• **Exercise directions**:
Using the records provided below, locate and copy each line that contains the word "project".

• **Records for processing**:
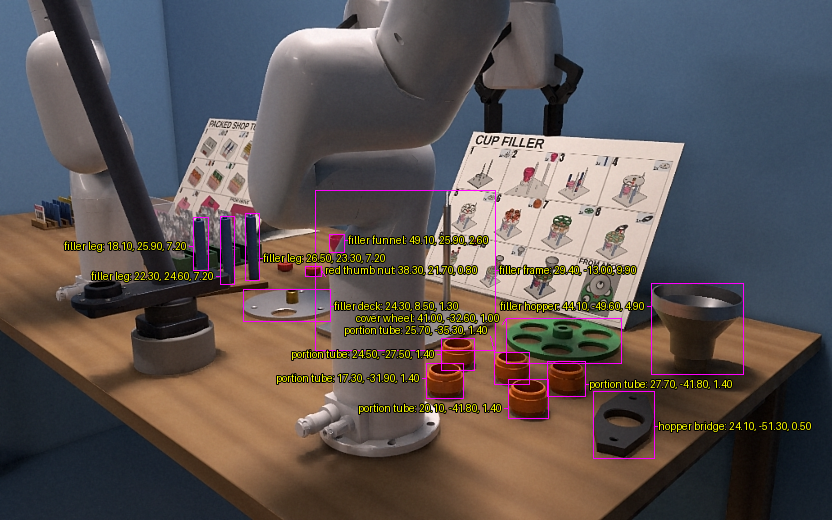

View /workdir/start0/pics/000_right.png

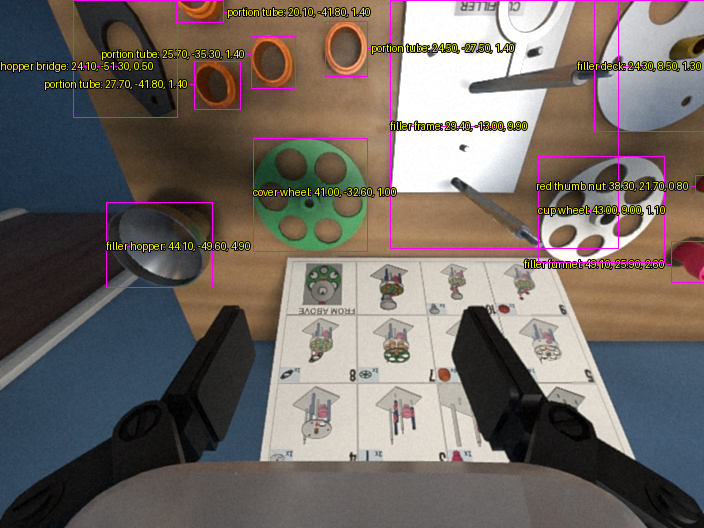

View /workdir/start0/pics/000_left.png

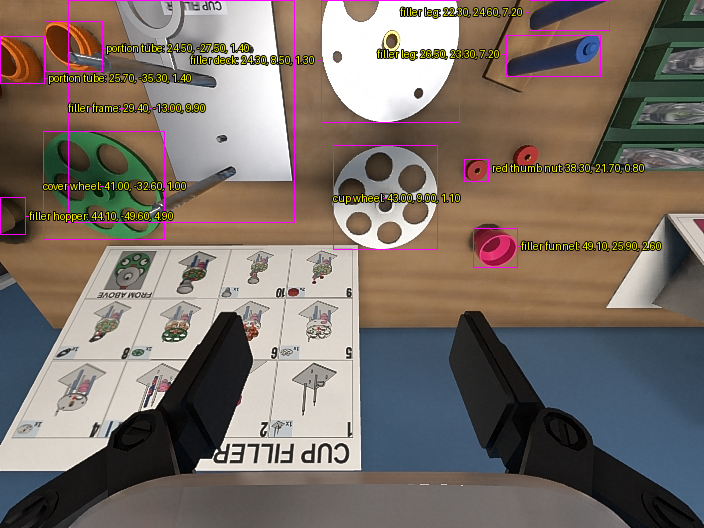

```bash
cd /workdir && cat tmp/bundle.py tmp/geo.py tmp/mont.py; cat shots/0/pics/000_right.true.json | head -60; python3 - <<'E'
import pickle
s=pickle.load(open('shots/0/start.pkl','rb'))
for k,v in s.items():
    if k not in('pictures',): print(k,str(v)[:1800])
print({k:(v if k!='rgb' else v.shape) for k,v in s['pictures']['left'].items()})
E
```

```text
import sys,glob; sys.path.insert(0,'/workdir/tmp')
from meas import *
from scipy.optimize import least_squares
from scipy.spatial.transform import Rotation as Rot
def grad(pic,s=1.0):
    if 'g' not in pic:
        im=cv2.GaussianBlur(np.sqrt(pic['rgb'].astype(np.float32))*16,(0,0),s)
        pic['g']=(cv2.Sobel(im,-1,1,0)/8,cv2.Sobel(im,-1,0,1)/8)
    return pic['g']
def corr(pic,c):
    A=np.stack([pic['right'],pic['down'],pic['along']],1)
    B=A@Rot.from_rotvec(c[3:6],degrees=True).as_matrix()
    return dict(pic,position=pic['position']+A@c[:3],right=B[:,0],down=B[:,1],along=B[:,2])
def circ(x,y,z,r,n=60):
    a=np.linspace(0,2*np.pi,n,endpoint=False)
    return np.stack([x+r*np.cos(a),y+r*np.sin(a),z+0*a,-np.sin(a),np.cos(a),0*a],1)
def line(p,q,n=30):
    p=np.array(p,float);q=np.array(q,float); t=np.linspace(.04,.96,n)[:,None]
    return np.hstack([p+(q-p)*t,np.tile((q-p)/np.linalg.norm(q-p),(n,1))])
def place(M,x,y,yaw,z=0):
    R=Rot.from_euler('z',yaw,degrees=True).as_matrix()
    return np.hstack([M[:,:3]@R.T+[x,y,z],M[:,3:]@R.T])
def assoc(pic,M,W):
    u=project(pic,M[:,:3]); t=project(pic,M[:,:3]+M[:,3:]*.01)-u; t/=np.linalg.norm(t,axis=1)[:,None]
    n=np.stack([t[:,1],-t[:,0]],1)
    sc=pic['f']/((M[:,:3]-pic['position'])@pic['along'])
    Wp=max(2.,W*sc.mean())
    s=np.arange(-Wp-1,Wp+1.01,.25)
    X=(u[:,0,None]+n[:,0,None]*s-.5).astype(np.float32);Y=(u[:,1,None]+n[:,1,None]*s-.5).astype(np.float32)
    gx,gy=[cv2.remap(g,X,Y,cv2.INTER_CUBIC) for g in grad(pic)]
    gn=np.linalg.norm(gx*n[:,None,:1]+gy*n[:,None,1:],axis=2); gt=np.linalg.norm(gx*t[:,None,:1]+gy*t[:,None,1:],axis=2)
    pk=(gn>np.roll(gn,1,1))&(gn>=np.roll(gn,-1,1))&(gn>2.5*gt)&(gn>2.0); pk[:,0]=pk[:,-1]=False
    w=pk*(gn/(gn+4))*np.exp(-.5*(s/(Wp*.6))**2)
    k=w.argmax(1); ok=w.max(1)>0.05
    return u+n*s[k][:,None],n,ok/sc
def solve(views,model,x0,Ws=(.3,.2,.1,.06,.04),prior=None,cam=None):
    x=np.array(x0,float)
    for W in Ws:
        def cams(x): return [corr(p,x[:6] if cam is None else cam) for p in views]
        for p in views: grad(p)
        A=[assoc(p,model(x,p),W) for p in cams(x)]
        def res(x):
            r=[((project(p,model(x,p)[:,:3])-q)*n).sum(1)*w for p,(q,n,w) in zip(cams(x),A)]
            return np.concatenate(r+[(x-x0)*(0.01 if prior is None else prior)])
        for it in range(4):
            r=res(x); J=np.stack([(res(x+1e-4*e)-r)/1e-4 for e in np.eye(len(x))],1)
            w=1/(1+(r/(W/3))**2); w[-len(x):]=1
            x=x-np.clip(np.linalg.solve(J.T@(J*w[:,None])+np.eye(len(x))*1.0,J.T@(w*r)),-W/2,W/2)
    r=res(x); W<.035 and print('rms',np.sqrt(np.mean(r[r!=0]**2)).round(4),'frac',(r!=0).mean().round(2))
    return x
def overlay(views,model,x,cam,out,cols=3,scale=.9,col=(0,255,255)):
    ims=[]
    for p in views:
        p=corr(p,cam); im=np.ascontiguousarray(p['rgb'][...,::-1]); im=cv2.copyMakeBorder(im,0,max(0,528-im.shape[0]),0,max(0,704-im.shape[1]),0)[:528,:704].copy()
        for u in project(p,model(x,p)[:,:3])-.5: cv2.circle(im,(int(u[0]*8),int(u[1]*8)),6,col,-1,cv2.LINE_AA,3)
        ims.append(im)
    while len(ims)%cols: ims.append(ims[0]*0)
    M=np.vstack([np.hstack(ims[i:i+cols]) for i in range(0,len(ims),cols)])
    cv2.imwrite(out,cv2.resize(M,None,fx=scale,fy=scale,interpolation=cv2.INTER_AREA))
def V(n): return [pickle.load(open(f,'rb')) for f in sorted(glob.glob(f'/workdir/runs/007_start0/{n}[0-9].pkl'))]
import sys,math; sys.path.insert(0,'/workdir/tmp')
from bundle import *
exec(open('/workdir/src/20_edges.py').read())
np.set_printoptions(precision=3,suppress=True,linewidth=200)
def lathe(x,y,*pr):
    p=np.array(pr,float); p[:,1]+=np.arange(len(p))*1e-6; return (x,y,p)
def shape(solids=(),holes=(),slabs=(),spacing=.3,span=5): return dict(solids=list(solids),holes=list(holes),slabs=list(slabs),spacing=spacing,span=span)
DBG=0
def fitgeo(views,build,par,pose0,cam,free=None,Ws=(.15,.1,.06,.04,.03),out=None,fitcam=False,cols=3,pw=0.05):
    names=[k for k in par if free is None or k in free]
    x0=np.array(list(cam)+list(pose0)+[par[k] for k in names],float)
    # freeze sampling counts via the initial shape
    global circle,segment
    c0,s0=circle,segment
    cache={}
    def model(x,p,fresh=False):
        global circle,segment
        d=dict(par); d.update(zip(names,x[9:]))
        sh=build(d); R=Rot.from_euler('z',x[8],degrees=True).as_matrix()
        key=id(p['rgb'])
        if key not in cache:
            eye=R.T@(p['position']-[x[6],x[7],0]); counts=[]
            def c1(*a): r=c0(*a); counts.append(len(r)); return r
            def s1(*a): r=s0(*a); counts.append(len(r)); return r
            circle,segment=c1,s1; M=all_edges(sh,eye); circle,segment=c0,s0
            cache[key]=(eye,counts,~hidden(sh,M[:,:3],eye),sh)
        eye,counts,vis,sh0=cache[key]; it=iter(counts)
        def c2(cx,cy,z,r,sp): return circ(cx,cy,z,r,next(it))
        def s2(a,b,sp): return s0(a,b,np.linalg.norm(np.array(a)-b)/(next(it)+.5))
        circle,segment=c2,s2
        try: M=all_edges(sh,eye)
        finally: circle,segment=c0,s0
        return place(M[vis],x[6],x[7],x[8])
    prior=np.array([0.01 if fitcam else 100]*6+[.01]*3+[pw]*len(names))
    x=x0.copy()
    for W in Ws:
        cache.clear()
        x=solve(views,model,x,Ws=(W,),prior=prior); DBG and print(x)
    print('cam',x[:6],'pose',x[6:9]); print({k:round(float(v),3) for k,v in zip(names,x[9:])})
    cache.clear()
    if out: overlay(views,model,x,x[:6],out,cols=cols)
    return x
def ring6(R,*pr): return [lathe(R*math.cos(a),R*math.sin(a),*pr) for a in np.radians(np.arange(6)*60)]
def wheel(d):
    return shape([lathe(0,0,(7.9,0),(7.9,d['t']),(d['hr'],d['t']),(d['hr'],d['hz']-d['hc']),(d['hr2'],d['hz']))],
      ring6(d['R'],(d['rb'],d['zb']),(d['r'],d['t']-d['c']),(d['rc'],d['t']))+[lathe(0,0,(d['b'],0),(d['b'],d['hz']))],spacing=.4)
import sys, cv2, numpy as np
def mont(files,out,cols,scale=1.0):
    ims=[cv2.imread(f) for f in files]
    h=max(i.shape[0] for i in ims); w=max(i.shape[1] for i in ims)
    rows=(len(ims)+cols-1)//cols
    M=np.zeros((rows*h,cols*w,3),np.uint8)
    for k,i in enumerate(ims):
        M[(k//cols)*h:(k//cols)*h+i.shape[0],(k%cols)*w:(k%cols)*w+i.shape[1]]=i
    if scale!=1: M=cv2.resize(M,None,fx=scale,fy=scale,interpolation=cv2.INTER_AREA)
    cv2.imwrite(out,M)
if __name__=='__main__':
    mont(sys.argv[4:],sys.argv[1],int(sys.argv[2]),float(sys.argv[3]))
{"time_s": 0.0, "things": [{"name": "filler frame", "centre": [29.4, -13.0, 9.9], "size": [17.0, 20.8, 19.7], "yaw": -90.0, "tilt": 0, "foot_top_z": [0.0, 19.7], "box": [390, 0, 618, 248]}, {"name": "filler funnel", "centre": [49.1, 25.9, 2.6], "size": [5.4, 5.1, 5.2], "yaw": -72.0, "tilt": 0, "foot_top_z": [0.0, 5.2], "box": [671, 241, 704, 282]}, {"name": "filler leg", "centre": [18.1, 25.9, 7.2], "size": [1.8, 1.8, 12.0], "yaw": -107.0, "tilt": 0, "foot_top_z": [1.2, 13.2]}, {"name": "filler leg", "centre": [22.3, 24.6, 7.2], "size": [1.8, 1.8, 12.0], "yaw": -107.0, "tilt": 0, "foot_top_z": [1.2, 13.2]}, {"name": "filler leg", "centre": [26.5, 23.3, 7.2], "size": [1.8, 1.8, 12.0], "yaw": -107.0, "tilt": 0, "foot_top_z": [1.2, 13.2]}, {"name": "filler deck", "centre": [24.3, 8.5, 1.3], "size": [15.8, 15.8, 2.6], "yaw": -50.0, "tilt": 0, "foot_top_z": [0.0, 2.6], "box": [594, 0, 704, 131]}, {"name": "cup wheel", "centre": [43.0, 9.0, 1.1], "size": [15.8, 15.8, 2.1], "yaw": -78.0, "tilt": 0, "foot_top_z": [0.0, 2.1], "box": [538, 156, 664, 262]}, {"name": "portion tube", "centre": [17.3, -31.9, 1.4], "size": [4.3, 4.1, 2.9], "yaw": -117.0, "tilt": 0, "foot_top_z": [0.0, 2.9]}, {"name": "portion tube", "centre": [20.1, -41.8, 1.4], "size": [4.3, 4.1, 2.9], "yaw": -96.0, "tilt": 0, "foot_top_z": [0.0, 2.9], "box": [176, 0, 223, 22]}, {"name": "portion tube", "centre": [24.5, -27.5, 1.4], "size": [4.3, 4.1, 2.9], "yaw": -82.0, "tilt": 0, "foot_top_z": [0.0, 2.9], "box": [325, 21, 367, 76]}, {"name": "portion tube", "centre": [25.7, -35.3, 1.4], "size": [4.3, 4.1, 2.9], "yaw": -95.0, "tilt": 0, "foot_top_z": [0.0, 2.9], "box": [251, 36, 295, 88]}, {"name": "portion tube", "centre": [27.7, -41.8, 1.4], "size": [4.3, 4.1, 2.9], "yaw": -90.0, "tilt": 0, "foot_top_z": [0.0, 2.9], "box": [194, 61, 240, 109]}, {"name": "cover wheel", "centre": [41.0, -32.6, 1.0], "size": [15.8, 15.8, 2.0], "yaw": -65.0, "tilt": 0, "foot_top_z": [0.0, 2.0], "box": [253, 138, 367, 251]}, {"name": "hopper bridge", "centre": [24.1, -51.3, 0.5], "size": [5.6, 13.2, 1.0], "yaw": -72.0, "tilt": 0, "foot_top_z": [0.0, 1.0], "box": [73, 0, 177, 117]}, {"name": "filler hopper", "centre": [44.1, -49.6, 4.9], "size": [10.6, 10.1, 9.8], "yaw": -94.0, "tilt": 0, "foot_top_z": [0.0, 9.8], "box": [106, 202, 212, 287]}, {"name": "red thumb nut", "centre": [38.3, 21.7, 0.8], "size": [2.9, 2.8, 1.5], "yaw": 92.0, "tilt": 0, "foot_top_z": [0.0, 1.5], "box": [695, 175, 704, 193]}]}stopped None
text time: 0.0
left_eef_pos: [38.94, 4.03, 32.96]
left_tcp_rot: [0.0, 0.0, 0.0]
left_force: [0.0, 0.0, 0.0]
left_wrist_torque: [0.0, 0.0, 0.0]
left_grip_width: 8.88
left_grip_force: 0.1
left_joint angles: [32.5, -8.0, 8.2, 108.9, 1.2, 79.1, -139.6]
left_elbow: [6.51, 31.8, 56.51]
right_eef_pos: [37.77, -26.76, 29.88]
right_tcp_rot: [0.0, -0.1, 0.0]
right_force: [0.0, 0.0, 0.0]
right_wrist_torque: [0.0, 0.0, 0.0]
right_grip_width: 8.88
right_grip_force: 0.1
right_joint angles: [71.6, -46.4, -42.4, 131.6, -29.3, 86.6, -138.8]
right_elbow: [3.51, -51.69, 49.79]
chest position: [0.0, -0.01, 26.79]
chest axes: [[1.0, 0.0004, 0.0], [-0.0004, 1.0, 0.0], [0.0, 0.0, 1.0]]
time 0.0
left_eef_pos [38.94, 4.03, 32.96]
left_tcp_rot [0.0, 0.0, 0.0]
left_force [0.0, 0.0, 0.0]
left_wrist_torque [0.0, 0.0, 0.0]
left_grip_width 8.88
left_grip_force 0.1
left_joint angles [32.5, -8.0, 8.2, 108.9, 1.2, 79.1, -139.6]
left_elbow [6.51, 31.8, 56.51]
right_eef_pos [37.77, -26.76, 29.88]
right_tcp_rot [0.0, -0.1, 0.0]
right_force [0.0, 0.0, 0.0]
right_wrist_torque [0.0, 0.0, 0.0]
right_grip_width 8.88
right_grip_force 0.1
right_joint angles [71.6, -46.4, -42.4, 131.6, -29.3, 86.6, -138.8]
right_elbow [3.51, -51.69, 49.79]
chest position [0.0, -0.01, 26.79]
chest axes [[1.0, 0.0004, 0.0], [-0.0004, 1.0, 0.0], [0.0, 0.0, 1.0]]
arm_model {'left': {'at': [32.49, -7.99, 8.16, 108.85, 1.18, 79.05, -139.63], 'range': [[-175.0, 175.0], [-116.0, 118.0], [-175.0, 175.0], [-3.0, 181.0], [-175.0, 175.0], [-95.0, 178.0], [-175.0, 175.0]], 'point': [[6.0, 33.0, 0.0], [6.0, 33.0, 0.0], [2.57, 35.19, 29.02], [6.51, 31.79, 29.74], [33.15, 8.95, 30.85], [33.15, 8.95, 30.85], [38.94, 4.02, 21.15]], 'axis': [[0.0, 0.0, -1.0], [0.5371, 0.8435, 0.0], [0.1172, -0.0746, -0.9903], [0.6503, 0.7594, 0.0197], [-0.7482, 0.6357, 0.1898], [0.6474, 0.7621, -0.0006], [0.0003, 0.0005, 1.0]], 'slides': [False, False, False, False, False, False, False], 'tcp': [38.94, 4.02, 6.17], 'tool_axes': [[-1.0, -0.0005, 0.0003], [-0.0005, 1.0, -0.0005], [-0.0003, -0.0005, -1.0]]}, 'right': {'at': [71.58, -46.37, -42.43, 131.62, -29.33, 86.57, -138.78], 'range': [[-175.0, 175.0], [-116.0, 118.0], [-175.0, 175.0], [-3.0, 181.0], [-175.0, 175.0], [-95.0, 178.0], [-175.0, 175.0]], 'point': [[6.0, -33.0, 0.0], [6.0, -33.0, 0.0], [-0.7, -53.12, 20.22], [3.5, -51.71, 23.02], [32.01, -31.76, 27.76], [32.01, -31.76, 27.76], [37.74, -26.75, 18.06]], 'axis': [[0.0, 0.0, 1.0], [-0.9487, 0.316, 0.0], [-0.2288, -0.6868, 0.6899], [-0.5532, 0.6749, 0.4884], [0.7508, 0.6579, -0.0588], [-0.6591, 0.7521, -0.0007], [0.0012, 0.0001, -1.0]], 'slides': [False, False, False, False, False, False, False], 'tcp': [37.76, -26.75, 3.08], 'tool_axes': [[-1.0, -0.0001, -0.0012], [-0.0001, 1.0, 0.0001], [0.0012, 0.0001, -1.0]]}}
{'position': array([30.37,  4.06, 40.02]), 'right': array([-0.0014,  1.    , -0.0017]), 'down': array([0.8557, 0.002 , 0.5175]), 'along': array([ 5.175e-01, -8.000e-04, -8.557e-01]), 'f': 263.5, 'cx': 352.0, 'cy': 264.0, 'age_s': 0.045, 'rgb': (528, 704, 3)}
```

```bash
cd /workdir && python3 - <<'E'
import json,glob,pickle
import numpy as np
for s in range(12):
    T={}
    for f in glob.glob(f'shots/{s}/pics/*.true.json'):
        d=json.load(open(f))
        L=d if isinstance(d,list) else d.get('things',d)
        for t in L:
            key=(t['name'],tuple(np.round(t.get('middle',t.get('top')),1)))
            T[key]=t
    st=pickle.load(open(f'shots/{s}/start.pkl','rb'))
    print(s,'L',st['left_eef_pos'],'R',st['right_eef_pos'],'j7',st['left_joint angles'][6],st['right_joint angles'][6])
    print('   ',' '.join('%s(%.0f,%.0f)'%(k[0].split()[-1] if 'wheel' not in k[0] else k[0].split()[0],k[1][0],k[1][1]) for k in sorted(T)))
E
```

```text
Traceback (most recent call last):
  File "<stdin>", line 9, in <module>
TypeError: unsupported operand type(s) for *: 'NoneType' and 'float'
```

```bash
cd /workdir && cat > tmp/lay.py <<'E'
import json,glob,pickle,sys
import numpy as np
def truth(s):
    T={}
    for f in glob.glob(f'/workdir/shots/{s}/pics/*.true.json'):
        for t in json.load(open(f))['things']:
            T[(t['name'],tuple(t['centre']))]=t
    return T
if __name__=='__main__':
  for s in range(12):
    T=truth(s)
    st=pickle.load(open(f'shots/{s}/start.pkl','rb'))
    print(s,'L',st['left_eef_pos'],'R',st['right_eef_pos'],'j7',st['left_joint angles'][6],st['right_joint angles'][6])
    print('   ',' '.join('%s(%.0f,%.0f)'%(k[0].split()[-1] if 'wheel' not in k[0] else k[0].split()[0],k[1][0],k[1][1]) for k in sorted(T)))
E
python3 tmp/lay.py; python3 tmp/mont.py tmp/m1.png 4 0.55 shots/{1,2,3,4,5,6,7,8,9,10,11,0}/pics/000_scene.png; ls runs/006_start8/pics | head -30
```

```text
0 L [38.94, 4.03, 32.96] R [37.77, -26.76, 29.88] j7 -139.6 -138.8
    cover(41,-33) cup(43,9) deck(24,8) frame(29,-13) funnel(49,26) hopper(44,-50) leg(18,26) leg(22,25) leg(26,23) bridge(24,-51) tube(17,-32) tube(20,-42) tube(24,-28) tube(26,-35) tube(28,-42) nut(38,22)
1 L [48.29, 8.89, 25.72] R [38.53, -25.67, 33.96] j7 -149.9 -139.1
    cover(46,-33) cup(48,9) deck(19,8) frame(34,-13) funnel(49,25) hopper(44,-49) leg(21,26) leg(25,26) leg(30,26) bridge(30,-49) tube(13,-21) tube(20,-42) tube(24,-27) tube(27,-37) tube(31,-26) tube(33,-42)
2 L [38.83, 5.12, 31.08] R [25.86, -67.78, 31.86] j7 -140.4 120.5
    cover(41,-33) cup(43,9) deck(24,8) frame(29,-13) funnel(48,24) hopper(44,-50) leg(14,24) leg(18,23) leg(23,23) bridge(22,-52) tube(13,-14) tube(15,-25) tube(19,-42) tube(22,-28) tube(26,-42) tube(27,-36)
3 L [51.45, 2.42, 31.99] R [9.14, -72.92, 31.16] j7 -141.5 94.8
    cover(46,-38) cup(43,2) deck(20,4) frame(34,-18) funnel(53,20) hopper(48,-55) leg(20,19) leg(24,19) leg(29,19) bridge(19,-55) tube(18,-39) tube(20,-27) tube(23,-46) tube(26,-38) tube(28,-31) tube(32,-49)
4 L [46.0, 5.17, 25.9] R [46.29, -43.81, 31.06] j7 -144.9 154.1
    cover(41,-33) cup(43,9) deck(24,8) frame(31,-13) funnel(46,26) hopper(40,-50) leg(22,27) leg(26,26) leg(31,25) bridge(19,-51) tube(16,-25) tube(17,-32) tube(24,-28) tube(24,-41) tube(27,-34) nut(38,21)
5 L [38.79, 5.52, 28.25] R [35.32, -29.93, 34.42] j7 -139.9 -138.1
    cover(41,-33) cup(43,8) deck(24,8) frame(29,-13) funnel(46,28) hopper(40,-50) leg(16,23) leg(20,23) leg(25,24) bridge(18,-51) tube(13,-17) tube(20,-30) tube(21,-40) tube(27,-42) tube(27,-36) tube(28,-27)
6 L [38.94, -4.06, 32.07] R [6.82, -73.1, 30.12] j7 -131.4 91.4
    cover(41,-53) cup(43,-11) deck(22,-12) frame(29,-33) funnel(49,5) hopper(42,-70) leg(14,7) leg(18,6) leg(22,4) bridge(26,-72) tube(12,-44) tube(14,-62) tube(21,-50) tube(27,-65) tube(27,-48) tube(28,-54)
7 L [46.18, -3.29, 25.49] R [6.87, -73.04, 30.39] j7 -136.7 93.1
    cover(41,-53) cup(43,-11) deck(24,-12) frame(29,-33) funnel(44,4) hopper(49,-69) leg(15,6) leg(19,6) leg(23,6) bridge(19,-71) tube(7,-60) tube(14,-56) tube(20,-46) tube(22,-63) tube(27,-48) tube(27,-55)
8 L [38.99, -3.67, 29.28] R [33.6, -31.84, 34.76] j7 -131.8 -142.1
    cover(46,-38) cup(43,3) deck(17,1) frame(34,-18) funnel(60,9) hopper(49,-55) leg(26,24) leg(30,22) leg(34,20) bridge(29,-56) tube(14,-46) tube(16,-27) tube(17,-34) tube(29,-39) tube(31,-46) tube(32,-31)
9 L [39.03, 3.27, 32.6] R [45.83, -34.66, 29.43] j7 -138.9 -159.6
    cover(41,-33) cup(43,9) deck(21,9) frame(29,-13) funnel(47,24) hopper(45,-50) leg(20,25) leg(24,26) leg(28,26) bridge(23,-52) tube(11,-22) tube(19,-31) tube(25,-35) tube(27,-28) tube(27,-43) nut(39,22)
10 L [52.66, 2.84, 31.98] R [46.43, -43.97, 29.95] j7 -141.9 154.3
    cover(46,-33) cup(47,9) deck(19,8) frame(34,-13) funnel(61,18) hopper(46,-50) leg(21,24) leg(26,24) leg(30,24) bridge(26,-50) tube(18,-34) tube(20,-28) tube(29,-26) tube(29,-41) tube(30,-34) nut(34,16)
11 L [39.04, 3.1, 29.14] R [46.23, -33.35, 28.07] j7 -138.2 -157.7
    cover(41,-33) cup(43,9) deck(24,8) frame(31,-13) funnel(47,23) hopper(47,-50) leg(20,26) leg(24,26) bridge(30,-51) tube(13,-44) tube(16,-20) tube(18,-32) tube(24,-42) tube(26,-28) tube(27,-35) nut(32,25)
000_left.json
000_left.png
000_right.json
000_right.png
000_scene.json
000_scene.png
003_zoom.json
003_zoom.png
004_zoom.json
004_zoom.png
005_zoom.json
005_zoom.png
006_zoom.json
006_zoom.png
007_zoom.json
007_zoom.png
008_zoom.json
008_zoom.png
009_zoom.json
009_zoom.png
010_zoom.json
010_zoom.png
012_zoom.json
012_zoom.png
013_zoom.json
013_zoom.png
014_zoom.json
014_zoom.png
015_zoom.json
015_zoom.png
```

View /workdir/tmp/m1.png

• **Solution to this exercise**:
    u=project(pic,M[:,:3]); t=project(pic,M[:,:3]+M[:,3:]*.01)-u; t/=np.linalg.norm(t,axis=1)[:,None]
            r=[((project(p,model(x,p)[:,:3])-q)*n).sum(1)*w for p,(q,n,w) in zip(cams(x),A)]
        for u in project(p,model(x,p)[:,:3])-.5: cv2.circle(im,(int(u[0]*8),int(u[1]*8)),6,col,-1,cv2.LINE_AA,3)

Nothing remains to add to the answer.